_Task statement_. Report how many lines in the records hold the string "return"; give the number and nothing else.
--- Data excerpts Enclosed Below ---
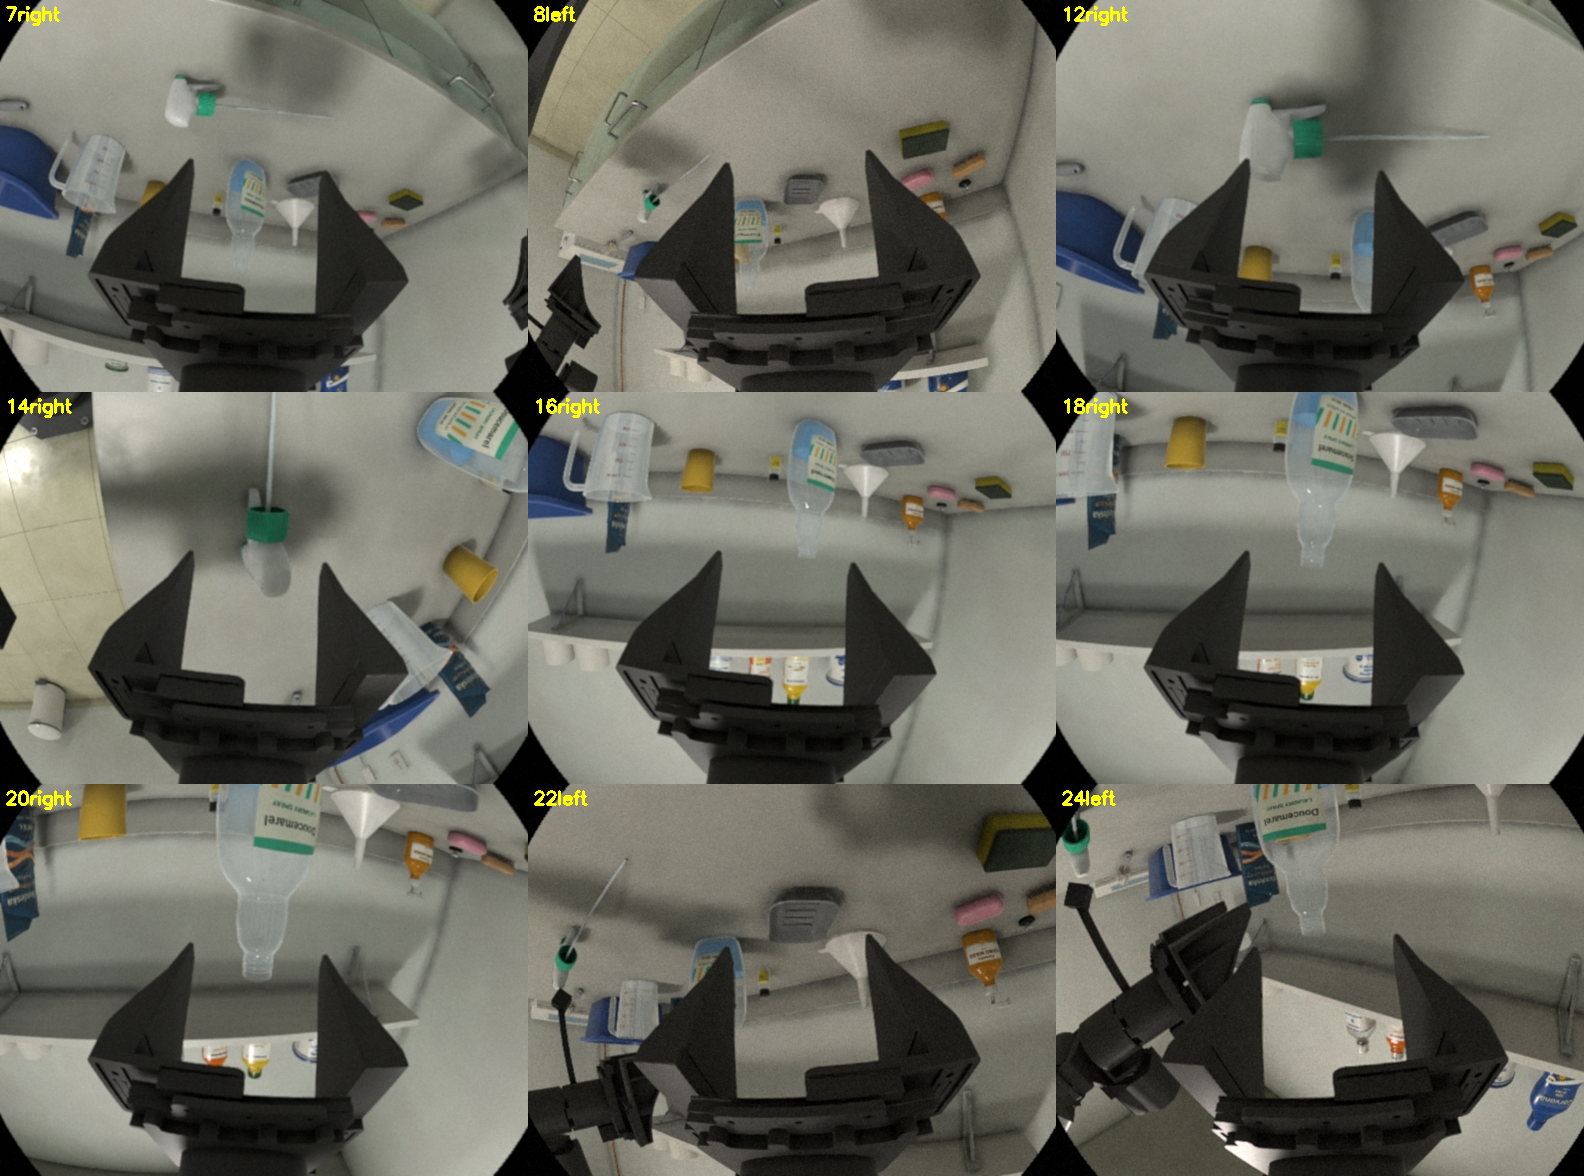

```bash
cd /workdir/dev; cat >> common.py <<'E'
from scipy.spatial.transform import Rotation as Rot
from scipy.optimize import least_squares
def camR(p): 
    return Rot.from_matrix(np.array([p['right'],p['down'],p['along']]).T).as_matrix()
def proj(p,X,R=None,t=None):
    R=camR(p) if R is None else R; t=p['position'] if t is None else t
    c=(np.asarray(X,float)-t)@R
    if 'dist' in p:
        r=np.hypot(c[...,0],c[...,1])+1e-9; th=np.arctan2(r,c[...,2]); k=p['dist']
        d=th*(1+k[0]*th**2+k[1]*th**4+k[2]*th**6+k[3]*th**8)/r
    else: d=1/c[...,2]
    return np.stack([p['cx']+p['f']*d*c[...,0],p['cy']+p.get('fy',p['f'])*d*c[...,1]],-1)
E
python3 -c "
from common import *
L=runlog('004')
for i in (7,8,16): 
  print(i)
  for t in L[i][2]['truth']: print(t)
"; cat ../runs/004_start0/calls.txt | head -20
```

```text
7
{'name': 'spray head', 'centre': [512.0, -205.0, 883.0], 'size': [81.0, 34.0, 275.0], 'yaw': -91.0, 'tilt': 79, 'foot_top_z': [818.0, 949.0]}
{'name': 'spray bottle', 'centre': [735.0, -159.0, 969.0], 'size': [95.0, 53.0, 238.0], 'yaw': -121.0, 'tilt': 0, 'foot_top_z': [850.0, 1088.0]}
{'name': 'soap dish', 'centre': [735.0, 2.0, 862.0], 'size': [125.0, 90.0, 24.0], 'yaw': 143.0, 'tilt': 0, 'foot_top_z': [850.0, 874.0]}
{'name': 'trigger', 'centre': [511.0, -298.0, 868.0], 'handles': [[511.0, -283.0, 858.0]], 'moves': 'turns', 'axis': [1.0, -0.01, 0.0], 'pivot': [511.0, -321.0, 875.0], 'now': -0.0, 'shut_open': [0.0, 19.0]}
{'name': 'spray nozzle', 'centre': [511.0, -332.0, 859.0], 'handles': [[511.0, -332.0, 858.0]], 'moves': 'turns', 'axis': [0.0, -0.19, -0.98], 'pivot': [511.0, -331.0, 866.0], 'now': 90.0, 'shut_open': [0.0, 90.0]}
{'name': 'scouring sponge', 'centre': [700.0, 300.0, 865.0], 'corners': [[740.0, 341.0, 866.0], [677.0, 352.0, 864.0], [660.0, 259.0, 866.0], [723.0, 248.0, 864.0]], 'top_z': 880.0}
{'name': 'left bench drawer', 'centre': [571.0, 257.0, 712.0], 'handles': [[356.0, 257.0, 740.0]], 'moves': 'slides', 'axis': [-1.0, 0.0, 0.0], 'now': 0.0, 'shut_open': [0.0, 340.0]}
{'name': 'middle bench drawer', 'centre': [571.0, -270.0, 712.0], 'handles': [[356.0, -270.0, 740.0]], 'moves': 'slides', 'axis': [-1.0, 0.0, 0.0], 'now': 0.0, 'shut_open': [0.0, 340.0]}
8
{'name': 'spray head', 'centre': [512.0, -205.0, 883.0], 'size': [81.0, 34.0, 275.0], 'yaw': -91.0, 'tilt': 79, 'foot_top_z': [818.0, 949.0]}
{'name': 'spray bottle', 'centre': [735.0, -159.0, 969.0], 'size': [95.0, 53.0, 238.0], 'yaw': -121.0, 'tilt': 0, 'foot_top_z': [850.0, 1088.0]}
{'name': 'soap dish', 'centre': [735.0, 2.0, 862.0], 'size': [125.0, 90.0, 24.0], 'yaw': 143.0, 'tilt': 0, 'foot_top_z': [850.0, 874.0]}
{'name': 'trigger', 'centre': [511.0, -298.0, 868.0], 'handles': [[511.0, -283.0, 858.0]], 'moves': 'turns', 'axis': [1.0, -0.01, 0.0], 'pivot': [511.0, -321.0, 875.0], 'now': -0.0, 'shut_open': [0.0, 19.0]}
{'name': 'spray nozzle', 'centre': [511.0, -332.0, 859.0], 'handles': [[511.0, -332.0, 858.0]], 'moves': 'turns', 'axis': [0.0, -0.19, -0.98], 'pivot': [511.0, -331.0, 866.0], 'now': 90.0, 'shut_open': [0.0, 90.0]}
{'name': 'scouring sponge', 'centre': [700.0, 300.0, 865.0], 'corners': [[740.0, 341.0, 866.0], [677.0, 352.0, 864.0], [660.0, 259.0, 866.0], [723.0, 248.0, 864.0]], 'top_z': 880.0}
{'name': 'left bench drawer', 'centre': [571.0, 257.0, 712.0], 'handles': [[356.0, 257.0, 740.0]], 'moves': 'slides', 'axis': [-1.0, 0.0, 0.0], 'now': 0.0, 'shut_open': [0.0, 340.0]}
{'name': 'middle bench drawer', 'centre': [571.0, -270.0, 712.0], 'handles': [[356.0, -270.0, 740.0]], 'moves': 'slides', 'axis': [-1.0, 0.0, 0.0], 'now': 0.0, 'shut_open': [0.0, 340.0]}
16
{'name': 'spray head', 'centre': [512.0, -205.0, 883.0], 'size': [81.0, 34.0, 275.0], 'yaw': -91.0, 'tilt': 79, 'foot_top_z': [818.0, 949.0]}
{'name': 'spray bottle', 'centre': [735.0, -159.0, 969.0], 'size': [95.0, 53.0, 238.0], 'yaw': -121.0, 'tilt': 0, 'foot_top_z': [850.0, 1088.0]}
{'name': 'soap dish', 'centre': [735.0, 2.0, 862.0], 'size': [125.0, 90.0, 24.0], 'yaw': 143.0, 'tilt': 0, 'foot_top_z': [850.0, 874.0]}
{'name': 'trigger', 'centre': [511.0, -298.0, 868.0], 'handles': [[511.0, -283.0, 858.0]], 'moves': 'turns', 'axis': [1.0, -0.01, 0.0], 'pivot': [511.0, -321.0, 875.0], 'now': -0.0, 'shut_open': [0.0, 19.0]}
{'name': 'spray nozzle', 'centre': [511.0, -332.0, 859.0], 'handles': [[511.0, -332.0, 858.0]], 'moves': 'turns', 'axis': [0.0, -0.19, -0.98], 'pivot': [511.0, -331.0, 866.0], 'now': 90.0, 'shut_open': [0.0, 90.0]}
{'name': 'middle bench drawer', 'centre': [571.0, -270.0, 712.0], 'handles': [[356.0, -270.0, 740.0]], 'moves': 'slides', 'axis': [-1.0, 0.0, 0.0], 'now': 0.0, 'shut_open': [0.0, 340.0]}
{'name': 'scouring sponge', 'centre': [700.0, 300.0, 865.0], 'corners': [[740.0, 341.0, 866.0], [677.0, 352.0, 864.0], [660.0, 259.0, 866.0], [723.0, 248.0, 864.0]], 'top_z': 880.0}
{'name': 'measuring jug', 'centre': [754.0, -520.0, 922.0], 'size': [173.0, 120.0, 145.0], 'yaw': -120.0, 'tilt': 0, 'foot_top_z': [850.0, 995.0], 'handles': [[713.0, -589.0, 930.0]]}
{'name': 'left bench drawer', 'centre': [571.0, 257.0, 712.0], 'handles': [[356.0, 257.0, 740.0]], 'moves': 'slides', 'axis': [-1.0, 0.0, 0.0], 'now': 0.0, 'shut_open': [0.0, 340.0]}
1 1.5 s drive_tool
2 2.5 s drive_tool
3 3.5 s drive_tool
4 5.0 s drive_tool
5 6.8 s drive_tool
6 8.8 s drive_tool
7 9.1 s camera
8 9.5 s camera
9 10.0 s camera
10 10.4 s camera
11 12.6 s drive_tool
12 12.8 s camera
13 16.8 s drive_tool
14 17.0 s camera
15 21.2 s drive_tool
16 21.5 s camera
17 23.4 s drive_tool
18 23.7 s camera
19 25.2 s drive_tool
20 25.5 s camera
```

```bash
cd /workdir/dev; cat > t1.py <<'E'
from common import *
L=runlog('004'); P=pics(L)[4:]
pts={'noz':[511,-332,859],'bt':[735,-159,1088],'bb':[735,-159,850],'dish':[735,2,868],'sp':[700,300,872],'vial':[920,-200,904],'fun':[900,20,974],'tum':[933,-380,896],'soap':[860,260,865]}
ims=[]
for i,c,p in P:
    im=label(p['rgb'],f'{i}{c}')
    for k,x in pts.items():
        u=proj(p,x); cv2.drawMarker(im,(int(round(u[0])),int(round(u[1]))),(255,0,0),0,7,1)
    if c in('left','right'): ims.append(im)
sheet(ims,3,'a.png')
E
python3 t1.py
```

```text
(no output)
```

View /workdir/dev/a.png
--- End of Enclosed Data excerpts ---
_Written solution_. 2